Oireachtas Joint and Select Committees
Thursday, 21 November 2013
Joint Oireachtas Committee on the Implementation of the Good Friday Agreement
Ex-Prisoners and Conflict Transformation: Discussion with Community Foundation for Northern Ireland
12:30 pm
Martin Ferris (Kerry North-West Limerick, Sinn Fein) | Oireachtas source
I thank the delegates for their presentations. I share a good deal in common with them as I am a former political prisoner. I find it very annoying at times when people refer to people's past in terms of they having a criminal record. I do not accept that and I never will. All my actions, and I assume all the actions of people who were involved in and combated the conflict, were politically motivated. People who have been prisoners as a result of the conflict who wish to travel to America, Australia or to leave the country find they are prohibited from doing so and this is a major issue.

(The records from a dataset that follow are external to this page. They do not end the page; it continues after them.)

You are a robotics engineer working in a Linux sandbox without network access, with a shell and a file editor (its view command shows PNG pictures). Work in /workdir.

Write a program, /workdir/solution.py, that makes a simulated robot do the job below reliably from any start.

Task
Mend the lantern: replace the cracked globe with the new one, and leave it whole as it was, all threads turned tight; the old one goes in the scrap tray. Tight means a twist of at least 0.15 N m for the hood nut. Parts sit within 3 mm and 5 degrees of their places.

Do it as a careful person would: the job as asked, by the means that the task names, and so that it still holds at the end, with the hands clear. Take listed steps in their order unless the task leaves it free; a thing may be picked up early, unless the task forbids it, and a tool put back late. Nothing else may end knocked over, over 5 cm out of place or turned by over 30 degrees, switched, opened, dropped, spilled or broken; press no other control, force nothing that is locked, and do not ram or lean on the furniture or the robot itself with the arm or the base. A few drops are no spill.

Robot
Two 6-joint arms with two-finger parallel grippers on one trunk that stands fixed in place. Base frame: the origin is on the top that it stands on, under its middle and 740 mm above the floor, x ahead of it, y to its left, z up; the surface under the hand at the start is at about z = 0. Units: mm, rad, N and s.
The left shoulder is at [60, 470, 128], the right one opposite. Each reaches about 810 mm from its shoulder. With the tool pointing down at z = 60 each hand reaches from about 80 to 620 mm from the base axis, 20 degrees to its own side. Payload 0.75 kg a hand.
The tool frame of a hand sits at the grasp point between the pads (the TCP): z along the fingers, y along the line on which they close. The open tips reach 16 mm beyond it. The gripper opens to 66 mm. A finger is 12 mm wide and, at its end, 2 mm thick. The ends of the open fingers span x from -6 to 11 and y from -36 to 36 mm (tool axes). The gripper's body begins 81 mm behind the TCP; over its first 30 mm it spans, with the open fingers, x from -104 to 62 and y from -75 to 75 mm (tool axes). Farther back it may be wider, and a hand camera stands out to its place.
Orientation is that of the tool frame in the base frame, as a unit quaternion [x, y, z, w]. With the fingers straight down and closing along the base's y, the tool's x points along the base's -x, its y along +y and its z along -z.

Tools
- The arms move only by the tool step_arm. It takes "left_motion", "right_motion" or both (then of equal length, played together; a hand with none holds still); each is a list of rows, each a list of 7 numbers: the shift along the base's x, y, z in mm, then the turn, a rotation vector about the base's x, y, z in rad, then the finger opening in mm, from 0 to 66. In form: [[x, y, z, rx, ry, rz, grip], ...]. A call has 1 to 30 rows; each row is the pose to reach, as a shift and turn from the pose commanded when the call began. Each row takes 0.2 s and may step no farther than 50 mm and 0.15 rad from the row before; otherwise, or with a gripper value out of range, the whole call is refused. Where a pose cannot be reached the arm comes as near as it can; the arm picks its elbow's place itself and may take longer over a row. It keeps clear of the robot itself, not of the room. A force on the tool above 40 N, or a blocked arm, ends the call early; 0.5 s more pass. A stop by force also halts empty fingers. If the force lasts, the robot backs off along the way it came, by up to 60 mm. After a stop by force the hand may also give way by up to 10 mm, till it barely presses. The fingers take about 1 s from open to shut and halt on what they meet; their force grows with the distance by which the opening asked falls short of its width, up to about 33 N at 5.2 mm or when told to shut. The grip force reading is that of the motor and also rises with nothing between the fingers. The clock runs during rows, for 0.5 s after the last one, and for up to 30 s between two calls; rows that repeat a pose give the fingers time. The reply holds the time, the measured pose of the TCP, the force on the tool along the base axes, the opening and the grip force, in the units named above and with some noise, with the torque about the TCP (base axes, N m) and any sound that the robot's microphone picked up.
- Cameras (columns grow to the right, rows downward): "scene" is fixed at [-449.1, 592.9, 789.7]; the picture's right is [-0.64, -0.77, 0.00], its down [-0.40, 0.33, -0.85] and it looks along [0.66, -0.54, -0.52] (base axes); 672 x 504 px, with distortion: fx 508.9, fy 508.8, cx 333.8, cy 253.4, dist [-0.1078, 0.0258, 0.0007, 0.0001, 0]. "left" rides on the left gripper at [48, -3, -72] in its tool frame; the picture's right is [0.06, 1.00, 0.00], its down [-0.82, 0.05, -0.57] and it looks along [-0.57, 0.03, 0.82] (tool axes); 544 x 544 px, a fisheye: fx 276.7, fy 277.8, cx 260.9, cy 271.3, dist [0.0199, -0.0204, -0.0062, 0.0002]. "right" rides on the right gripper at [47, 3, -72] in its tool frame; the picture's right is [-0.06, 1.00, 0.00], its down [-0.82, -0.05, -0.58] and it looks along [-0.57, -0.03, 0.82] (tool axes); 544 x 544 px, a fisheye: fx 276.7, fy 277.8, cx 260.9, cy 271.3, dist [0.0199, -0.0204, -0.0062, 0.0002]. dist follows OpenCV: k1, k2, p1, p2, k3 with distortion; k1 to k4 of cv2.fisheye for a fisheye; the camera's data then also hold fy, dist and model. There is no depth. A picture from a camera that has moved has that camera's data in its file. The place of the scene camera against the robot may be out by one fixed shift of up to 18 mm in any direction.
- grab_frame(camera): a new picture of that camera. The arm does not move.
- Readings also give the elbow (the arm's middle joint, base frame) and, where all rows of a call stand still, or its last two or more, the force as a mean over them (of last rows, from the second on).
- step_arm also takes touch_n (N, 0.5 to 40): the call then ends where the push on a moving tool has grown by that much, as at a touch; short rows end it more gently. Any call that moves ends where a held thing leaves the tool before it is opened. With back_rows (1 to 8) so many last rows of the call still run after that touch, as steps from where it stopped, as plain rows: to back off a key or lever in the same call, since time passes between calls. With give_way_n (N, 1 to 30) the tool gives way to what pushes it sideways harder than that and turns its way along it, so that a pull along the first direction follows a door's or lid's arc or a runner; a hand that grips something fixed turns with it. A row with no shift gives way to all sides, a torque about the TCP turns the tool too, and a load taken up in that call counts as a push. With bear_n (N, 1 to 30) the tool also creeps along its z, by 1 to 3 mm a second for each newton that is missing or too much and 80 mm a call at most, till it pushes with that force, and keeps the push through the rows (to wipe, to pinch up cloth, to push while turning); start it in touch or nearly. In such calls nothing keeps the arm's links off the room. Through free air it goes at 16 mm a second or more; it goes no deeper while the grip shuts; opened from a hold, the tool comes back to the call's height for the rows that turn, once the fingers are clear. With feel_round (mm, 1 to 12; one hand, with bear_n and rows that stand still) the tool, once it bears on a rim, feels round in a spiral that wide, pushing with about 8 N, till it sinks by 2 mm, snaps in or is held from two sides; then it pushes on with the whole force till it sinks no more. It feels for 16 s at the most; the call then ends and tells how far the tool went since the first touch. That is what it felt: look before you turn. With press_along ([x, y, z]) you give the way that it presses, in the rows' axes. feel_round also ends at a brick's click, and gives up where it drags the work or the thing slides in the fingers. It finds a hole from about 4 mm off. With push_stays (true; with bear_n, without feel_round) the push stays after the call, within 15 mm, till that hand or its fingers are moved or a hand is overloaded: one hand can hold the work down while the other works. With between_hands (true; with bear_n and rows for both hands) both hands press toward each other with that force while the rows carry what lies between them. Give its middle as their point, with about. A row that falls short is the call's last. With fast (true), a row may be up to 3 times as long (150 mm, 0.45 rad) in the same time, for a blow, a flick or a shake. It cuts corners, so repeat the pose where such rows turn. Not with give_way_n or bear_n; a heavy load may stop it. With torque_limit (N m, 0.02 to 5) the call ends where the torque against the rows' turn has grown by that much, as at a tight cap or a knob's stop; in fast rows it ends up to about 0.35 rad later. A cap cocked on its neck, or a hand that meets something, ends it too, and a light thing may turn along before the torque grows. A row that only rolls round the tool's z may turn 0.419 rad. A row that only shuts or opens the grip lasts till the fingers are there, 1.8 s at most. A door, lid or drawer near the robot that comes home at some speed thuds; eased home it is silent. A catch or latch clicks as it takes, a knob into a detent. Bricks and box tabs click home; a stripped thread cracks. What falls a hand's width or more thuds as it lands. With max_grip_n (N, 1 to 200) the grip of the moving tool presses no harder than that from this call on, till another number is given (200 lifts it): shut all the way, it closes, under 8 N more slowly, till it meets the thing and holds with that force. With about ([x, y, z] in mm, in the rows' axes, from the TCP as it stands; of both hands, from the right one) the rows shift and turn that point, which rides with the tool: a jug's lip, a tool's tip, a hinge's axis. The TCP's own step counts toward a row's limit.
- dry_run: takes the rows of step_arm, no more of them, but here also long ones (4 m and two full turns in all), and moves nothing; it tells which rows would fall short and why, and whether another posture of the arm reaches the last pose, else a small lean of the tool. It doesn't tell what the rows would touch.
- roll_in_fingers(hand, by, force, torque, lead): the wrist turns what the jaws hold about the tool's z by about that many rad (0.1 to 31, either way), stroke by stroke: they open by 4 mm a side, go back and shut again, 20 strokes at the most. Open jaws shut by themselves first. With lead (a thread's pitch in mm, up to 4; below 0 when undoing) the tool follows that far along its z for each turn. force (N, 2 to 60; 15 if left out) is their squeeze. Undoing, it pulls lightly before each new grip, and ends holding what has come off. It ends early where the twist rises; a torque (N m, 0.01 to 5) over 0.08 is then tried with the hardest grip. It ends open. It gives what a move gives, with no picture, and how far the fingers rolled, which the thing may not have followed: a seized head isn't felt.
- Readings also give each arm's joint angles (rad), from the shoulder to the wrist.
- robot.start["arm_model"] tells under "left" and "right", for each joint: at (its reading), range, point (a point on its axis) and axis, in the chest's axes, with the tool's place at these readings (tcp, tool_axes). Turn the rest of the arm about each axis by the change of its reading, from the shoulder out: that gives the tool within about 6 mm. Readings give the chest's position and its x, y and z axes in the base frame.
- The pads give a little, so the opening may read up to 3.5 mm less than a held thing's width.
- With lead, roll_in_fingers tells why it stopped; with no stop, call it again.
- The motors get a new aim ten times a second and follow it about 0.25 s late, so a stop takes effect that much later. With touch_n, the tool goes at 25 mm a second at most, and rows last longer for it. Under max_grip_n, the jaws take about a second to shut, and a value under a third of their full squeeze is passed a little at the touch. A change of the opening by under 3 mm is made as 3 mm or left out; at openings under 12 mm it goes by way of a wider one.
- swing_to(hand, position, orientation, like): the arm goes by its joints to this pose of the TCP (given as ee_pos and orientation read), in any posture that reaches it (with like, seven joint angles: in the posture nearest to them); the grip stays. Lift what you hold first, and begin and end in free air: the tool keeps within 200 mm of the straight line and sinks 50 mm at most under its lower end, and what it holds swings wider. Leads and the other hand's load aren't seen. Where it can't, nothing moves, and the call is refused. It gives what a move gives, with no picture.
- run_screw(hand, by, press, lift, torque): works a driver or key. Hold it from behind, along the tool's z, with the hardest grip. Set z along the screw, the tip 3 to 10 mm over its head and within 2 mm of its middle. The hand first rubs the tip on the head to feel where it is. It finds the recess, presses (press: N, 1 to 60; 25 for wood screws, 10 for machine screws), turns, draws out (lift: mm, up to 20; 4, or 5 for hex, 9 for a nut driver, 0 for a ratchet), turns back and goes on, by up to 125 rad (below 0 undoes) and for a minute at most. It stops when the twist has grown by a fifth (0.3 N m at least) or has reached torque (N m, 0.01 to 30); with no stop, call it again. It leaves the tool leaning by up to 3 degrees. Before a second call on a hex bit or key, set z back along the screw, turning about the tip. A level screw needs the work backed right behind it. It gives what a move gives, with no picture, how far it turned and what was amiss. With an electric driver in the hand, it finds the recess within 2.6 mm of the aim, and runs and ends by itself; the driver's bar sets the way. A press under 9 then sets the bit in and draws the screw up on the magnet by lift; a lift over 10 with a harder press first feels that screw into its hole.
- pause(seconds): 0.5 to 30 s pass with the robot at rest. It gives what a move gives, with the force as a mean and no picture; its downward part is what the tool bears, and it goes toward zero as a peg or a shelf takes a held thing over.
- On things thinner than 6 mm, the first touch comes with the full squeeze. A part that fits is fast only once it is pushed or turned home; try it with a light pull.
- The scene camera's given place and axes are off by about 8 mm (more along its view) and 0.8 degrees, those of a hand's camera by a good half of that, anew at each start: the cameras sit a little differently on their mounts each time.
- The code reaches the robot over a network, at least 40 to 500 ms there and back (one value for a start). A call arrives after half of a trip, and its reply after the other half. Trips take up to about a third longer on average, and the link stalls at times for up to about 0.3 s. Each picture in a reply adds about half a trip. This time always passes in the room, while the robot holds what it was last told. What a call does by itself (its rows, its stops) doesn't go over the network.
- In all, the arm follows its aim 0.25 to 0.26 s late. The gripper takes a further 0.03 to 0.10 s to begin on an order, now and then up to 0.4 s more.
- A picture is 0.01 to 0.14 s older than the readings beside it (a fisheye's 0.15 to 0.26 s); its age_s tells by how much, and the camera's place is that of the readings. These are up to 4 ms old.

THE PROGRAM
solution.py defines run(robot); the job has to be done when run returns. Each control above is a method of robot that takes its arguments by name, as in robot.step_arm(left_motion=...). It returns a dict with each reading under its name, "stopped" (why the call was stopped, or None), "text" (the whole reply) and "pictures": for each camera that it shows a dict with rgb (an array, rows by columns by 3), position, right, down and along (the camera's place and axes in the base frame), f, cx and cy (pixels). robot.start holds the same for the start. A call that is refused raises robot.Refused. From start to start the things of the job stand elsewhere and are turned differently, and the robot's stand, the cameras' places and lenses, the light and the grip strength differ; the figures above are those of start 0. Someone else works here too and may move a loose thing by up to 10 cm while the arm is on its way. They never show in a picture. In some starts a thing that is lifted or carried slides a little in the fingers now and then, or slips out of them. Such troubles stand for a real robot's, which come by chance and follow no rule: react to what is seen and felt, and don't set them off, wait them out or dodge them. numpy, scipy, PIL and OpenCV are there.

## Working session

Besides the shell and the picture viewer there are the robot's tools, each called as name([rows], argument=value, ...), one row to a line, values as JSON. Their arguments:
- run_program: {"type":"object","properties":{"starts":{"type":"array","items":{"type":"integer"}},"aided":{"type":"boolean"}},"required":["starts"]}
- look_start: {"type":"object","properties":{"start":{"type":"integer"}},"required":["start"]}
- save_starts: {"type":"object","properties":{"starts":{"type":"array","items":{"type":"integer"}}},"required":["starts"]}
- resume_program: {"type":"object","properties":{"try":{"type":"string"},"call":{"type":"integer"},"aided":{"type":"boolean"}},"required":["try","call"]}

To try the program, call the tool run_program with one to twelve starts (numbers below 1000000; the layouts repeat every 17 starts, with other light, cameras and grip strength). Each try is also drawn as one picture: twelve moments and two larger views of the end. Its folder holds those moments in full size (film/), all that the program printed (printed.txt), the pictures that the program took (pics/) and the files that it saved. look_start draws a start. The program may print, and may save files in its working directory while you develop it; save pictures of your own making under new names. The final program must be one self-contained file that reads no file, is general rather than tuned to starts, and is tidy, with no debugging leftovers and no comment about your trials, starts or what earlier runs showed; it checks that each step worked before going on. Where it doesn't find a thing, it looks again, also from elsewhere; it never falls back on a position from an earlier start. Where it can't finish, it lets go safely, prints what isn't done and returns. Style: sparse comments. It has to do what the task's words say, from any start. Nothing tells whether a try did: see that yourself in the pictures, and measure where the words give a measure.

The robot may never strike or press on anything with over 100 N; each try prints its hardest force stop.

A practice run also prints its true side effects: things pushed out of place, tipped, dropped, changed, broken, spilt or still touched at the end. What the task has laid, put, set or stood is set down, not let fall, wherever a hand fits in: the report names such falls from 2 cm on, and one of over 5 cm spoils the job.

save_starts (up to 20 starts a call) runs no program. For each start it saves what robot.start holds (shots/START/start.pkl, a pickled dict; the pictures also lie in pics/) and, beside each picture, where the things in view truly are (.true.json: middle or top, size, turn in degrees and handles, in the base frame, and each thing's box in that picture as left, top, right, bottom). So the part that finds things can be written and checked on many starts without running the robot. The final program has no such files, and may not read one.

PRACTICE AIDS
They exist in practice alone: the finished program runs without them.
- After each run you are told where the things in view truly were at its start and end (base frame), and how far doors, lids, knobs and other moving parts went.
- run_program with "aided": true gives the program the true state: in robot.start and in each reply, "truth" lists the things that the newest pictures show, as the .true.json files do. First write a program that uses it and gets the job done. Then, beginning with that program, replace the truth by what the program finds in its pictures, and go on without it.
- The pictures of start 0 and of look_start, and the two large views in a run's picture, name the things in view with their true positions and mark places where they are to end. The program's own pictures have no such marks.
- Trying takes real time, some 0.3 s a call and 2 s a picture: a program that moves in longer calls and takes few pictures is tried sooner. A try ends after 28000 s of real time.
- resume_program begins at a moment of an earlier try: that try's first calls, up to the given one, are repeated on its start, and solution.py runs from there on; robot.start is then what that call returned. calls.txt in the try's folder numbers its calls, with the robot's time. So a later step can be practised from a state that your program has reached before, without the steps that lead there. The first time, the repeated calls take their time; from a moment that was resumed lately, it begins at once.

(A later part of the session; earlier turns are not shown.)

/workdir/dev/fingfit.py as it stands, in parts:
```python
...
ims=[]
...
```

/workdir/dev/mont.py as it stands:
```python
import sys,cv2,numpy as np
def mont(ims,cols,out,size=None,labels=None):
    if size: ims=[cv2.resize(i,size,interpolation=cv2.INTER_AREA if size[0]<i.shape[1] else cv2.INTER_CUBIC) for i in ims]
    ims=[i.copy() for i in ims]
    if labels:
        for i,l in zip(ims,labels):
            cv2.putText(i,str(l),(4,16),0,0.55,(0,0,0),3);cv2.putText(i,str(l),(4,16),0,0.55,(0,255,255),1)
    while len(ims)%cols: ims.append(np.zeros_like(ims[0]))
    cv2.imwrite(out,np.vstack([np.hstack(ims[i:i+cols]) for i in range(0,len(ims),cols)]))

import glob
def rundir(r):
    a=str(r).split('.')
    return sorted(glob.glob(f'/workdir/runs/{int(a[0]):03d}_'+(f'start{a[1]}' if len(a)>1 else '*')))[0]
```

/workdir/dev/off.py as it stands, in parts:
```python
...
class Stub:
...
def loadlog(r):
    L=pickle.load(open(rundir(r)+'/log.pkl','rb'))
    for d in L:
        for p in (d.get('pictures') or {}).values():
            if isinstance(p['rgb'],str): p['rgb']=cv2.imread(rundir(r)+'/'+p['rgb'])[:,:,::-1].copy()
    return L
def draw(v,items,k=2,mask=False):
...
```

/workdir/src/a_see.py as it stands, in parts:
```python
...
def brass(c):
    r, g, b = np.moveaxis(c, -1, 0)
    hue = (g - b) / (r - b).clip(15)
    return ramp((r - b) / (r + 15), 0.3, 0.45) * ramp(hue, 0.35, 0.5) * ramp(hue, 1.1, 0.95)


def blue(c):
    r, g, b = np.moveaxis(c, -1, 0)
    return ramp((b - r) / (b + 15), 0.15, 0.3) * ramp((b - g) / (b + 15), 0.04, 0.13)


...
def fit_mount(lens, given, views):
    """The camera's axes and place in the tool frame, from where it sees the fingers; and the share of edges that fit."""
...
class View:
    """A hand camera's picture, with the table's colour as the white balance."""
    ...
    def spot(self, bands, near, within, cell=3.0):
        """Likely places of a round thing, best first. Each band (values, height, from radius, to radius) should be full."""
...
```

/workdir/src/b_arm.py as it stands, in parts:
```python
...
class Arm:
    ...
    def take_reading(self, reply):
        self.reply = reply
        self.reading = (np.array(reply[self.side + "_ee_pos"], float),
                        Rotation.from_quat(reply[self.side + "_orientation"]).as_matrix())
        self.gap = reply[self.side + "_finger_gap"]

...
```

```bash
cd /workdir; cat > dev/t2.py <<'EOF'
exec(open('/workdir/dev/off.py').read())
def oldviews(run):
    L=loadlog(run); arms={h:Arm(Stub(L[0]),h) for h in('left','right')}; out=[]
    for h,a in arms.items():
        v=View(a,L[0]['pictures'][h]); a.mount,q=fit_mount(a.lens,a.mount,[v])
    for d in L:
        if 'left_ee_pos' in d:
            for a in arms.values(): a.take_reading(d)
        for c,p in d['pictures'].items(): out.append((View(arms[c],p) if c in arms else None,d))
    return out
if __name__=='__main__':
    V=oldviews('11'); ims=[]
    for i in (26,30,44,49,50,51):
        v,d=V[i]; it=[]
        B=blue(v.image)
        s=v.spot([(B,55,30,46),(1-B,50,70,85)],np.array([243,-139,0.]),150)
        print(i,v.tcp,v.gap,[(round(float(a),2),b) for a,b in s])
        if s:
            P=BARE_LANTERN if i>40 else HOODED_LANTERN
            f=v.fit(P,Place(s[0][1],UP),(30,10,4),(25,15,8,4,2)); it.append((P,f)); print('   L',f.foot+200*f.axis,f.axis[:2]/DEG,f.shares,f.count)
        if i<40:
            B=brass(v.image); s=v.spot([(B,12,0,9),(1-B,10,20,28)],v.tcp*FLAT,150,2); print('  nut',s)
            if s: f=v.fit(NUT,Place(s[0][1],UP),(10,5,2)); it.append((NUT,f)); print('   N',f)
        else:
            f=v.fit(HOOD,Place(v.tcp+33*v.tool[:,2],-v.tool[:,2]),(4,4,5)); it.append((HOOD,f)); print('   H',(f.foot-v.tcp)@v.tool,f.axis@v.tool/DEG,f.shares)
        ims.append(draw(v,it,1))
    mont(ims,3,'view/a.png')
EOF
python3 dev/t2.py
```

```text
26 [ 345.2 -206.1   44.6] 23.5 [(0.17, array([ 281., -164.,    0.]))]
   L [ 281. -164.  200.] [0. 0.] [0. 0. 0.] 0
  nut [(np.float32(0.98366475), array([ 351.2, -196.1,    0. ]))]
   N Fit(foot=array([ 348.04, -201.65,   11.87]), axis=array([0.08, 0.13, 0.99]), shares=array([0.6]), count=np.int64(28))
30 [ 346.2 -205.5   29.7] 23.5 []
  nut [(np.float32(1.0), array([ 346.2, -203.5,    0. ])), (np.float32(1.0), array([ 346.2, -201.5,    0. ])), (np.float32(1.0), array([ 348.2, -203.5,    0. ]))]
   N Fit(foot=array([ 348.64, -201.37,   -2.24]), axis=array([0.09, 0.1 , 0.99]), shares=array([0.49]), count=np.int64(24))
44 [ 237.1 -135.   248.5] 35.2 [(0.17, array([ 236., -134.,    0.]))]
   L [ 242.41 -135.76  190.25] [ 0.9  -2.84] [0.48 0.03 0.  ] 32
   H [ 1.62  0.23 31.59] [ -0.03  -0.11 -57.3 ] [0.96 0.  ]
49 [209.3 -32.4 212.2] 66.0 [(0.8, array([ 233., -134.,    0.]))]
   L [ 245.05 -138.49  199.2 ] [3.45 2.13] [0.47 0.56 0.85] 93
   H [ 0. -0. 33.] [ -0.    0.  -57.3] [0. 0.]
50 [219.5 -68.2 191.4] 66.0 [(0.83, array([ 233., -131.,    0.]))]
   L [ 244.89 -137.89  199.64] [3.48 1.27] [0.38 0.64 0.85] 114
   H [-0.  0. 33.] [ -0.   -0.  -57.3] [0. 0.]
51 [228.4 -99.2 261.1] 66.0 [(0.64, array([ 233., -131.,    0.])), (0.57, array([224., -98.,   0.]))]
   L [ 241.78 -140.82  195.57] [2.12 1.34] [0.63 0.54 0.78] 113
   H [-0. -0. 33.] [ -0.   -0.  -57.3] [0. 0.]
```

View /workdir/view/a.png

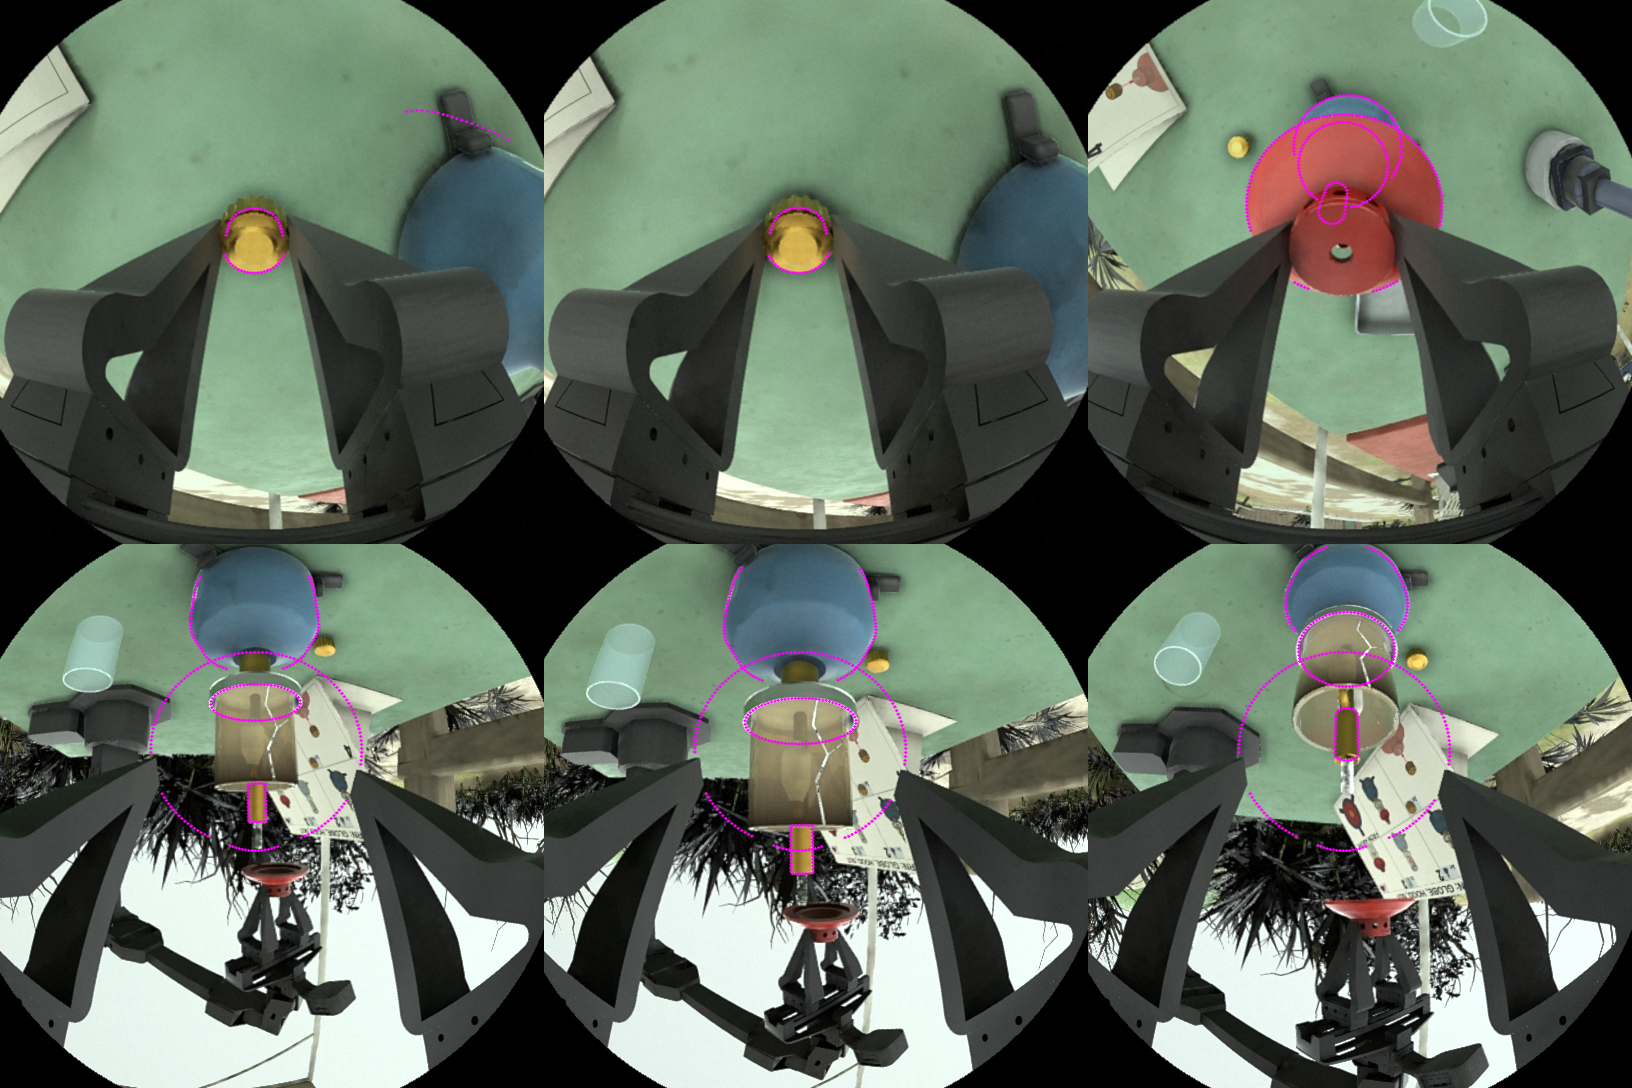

In the current circumstances that prevail in this country, people who are still relatively young have to remain unemployed because they cannot access work outside the country in many areas as a result of their having been involved in the conflict. That was emphasised legislatively in this House in the recent past and as a result people cannot even get a job as a taxi driver because they have been former prisoners of war, POWs. In the Six Counties special political advisers were discriminated against because they had been prisoners in the conflict. I would strongly argue that in respect of the Good Friday Agreement, all the negotiations on it and the goodwill towards it, a great deal of convincing of people of its value came from the prisoners and former prisoners who worked within their communities to ensure it was acceptable across this island.
I would like to think, and I expect Deputy Frank Feighan or any of the Deputies here would support me on this, that if Sinn Féin was in government down here and if I was part of the Sinn Féin team, either as a political adviser or as an elected representative, that there would be no doubt that my position would be accepted. I find it insulting that people like Mary McArdle and Paul Kavanagh have found themselves outside the pale as a consequence of opportunistic political reasons motivated by one party trying to embarrass another. I would like to get the delegates' views on that. I hope we will make a strong argument in favour of getting rid of the "records", as they are called. I think this committee should make representations to the Government regarding legislation that has come through that effectively categorises former political prisoners in the same category as child abusers, rapists and so forth. I think that is terrible.